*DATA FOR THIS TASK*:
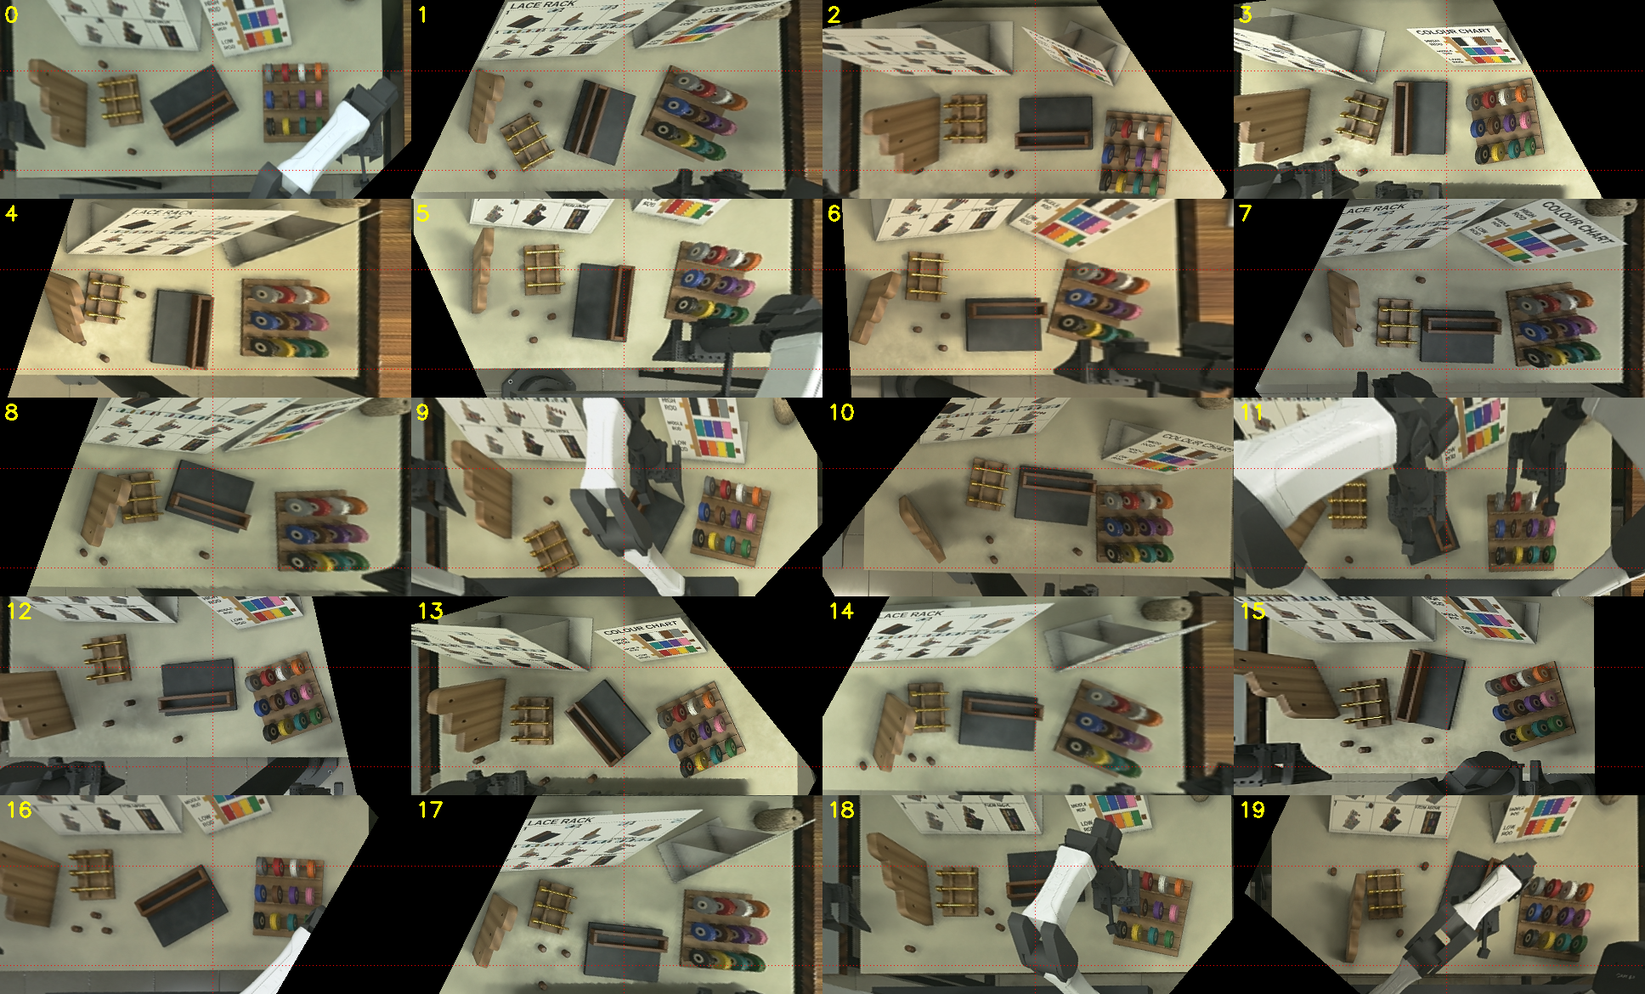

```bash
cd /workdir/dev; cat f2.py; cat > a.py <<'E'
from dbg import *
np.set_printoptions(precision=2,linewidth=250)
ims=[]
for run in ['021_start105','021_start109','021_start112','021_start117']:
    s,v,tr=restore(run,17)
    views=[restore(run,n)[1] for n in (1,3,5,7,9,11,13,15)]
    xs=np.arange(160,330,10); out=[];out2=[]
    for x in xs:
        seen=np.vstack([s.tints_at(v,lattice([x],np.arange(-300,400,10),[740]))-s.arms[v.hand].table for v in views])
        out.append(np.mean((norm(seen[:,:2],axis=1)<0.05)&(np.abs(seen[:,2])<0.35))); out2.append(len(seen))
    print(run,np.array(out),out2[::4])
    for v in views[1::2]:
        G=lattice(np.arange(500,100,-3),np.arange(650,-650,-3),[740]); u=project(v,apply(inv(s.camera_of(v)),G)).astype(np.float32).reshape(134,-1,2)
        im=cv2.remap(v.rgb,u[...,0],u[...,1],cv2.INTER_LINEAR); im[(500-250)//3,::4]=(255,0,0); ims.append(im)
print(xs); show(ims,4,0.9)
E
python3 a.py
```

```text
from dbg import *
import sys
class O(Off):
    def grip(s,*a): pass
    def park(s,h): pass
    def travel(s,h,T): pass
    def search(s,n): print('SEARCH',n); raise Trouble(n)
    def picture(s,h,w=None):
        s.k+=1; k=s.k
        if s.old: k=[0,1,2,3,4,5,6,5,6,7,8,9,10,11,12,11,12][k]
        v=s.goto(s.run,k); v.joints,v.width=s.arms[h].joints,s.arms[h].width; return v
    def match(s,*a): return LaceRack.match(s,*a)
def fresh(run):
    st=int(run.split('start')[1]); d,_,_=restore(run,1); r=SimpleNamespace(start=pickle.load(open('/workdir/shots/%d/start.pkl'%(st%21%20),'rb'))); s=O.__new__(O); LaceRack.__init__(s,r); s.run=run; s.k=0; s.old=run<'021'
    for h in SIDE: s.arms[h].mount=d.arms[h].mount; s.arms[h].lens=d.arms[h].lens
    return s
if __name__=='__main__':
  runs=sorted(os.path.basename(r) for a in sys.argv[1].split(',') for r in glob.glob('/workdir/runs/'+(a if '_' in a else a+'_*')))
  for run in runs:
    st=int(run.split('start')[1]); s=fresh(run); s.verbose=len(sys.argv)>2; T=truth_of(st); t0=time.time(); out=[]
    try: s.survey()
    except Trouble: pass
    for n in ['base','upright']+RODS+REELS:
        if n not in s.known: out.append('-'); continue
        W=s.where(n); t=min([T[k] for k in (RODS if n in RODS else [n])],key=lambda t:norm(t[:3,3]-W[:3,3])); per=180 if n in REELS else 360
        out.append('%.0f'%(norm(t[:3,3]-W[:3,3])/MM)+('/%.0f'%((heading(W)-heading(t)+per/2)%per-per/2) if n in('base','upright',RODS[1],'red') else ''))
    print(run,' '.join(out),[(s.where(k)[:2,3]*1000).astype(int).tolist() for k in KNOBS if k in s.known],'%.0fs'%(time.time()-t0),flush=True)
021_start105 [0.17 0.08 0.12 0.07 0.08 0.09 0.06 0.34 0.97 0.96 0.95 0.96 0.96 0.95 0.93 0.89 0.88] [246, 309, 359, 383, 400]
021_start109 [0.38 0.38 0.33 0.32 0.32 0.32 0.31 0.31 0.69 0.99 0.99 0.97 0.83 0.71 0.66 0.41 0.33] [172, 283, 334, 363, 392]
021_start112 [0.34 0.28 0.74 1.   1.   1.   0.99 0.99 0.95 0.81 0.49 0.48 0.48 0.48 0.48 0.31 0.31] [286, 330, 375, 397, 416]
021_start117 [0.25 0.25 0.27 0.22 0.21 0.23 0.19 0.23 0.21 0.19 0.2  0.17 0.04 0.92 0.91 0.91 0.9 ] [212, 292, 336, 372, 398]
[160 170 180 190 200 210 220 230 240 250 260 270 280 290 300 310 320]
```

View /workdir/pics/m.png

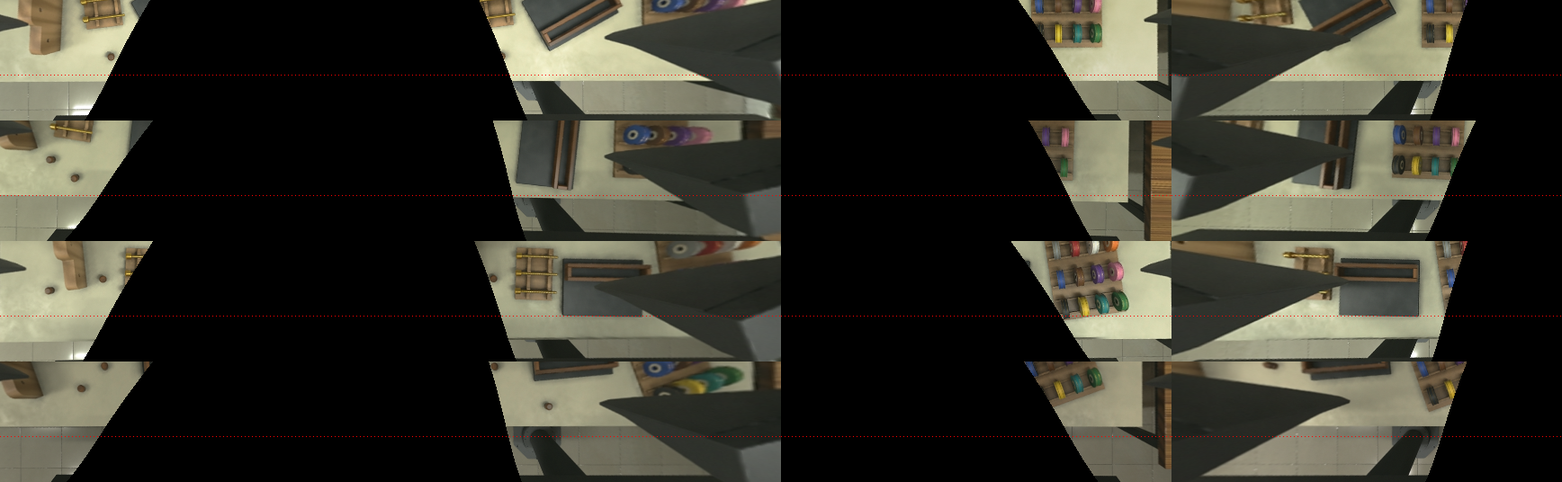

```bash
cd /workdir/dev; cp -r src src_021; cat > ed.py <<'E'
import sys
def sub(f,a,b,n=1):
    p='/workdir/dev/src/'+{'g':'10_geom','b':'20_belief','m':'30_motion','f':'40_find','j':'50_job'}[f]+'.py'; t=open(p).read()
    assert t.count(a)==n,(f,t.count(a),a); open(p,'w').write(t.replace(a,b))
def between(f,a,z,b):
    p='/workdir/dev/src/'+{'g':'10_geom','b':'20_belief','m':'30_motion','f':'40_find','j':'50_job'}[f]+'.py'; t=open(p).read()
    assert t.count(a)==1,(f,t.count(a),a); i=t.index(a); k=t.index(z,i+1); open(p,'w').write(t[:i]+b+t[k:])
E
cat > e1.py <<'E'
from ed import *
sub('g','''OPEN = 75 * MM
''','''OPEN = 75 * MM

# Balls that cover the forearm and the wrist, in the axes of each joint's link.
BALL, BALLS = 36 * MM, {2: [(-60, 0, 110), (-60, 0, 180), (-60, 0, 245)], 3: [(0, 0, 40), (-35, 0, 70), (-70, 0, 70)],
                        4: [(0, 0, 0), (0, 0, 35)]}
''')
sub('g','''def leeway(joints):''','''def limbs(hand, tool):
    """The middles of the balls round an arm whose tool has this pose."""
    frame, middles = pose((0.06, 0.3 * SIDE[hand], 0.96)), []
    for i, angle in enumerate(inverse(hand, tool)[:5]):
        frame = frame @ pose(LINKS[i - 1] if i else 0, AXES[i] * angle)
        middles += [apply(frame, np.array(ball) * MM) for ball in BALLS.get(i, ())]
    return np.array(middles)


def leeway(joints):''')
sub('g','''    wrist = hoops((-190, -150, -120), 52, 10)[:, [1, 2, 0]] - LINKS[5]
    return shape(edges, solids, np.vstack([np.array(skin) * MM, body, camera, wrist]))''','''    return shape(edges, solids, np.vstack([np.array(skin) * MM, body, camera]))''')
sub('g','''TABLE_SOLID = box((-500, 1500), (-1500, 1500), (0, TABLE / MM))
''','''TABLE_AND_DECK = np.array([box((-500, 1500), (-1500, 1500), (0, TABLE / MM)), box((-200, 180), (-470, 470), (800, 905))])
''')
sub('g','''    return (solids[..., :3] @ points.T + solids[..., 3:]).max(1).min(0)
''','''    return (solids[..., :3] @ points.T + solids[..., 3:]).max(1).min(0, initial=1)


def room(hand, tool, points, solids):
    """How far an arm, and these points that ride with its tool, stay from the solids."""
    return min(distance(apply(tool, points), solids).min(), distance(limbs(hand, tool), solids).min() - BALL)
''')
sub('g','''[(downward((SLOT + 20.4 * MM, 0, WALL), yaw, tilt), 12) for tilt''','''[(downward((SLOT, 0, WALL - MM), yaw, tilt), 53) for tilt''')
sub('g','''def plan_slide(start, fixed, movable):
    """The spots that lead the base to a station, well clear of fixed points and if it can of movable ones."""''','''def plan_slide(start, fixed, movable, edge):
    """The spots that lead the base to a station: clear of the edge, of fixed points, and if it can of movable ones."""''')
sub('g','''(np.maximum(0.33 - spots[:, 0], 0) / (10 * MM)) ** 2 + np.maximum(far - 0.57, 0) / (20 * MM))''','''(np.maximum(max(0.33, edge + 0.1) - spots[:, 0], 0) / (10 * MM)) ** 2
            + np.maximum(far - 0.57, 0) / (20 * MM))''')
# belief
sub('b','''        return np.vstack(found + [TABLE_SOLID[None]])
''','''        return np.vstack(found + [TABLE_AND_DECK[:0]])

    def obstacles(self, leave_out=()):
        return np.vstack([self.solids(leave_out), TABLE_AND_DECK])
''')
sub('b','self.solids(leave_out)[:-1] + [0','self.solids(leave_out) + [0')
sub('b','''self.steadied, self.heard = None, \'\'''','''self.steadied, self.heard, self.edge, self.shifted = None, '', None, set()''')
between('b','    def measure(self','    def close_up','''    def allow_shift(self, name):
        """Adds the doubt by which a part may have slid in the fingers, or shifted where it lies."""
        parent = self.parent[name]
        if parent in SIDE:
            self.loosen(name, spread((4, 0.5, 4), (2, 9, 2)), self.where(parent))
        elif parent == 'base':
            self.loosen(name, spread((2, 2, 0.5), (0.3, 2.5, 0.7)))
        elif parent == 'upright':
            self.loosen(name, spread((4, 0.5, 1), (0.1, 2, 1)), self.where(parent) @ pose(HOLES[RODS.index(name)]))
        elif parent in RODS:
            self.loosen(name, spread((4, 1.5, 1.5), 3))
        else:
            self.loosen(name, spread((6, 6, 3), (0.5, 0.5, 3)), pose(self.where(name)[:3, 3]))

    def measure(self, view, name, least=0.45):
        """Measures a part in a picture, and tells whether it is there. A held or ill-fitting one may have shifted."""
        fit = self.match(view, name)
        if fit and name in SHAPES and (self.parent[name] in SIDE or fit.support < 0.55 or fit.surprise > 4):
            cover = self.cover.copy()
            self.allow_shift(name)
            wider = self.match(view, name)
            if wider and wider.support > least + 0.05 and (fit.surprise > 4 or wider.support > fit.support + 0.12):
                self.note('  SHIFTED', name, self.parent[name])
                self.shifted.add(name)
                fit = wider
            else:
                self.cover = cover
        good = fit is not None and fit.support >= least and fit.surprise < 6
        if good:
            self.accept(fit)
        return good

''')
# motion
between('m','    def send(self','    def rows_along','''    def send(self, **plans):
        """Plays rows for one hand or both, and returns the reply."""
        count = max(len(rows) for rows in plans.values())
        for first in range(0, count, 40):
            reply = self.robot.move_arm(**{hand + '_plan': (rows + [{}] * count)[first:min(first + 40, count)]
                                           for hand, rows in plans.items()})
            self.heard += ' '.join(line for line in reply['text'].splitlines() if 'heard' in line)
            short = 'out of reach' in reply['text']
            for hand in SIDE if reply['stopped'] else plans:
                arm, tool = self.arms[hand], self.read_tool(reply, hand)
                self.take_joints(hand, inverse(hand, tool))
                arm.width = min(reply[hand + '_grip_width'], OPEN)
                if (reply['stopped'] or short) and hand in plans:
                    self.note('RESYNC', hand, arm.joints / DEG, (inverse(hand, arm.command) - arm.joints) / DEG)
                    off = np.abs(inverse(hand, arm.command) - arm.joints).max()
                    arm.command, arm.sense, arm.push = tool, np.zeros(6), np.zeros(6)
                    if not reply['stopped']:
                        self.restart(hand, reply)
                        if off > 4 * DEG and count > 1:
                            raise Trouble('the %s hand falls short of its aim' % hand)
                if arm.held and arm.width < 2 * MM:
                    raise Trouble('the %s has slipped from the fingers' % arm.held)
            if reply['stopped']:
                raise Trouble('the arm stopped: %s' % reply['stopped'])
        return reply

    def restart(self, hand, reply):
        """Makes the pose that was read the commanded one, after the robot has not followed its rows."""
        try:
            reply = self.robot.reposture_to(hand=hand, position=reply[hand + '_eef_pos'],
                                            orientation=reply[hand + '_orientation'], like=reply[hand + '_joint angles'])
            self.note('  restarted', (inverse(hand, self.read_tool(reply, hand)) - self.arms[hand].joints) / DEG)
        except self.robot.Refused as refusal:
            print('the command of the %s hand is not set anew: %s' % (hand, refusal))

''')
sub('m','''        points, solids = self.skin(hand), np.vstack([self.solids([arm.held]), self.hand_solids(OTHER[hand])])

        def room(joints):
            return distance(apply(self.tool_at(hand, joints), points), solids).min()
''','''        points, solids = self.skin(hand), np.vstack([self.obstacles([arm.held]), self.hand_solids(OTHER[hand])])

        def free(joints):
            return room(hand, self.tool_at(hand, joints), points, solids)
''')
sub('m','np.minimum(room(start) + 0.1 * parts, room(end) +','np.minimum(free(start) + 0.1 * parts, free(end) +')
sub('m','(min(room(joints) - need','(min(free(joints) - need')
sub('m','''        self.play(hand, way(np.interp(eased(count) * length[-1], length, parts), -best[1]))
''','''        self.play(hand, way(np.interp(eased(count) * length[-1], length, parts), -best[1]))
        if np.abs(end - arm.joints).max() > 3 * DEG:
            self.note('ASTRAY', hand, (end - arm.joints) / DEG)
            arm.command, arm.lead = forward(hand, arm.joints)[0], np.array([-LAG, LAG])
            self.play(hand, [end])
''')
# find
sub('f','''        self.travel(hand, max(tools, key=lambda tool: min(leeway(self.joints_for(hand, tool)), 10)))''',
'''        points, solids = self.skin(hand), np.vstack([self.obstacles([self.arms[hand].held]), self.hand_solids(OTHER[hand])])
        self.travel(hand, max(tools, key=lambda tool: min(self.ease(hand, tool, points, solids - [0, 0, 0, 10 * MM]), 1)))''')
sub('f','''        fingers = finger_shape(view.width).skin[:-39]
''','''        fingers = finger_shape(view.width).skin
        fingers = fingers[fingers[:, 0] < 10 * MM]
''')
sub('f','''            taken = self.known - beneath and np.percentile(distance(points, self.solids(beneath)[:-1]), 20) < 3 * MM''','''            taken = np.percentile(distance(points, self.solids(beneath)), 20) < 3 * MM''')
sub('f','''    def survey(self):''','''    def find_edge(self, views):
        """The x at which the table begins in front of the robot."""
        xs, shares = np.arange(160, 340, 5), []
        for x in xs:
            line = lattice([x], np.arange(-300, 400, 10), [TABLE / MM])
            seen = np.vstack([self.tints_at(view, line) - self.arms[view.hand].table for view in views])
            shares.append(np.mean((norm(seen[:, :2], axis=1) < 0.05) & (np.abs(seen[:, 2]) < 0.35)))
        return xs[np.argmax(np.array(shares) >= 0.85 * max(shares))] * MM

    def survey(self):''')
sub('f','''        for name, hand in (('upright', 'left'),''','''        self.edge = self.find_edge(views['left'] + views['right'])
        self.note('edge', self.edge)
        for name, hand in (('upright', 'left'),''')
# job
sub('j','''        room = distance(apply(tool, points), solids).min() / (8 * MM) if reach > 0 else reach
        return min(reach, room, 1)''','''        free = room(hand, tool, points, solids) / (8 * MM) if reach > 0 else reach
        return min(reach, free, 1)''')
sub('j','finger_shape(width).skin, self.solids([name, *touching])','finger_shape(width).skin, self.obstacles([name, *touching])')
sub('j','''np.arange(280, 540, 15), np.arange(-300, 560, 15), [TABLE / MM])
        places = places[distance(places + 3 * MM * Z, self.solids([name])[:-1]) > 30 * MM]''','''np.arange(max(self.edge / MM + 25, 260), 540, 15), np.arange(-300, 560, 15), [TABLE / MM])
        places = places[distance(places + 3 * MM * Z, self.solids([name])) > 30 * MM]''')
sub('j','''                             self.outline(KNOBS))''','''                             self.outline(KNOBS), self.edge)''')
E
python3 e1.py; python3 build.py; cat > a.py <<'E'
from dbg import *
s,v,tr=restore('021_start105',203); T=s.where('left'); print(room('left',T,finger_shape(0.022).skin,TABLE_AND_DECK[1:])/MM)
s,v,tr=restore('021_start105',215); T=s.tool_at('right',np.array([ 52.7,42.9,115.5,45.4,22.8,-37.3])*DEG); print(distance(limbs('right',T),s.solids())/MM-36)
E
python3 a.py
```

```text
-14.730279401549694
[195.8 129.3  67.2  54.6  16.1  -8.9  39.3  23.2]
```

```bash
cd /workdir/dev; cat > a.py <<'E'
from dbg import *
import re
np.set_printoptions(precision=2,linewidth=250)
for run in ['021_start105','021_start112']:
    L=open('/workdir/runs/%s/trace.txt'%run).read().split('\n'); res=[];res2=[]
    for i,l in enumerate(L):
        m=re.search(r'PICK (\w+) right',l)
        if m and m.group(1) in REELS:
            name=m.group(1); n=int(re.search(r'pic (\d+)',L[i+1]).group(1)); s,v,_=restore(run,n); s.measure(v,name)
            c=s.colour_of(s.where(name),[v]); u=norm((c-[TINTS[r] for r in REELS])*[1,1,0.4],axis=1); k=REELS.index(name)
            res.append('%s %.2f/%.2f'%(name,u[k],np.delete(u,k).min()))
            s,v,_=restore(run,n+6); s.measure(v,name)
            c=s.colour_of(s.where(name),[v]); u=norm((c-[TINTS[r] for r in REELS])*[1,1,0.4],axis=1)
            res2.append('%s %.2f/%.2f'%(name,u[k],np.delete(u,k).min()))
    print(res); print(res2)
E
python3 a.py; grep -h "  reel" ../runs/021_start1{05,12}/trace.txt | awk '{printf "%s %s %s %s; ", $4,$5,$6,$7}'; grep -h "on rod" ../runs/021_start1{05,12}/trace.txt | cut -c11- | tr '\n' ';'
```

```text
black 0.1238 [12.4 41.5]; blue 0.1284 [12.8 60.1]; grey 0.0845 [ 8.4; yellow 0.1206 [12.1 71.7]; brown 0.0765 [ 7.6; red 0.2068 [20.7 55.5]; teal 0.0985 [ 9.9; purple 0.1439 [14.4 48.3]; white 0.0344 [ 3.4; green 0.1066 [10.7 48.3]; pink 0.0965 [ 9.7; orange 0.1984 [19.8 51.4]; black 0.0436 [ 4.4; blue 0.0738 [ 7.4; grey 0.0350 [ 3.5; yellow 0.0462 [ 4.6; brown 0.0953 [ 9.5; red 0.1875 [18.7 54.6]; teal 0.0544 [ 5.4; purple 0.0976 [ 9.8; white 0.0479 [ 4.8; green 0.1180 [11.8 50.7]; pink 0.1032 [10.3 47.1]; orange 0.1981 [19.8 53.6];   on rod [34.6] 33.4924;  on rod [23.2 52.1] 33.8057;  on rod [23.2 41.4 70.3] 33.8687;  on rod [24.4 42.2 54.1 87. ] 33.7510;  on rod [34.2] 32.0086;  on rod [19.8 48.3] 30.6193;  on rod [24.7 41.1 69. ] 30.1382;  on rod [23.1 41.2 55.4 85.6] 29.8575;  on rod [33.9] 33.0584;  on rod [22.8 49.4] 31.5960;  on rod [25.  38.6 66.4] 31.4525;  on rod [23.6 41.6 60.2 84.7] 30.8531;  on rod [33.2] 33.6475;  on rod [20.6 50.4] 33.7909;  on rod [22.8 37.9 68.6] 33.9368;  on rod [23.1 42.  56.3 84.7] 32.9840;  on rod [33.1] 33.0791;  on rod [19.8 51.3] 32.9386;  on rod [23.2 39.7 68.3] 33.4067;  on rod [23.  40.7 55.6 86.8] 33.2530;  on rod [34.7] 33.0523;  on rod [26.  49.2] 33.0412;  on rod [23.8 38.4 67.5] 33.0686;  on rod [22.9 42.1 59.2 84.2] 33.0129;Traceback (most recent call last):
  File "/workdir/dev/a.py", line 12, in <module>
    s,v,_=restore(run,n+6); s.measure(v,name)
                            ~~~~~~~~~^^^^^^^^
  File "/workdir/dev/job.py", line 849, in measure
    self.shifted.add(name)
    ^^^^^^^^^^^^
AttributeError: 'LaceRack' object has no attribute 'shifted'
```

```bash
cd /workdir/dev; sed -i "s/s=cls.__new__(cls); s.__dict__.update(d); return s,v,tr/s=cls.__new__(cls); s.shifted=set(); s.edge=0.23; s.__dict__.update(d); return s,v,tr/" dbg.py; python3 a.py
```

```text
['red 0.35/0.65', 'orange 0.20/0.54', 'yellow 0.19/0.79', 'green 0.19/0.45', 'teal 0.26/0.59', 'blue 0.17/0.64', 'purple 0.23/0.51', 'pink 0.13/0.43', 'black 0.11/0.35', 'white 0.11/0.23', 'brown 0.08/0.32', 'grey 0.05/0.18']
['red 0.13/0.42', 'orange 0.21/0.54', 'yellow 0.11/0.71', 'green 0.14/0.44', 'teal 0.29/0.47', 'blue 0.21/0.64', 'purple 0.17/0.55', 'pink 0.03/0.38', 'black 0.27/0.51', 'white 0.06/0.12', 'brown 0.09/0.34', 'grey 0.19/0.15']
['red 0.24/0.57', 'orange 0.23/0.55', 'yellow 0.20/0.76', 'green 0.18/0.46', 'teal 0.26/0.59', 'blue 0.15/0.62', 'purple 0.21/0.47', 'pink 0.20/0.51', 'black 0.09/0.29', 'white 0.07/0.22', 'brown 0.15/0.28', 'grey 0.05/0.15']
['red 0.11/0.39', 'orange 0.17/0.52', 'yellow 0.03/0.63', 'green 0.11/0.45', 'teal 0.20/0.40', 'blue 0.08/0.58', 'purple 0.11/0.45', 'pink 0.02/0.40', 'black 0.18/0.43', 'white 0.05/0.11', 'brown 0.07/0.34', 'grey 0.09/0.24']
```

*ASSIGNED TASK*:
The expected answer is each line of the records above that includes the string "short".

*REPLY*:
            short = 'out of reach' in reply['text']
                if (reply['stopped'] or short) and hand in plans:
                            raise Trouble('the %s hand falls short of its aim' % hand)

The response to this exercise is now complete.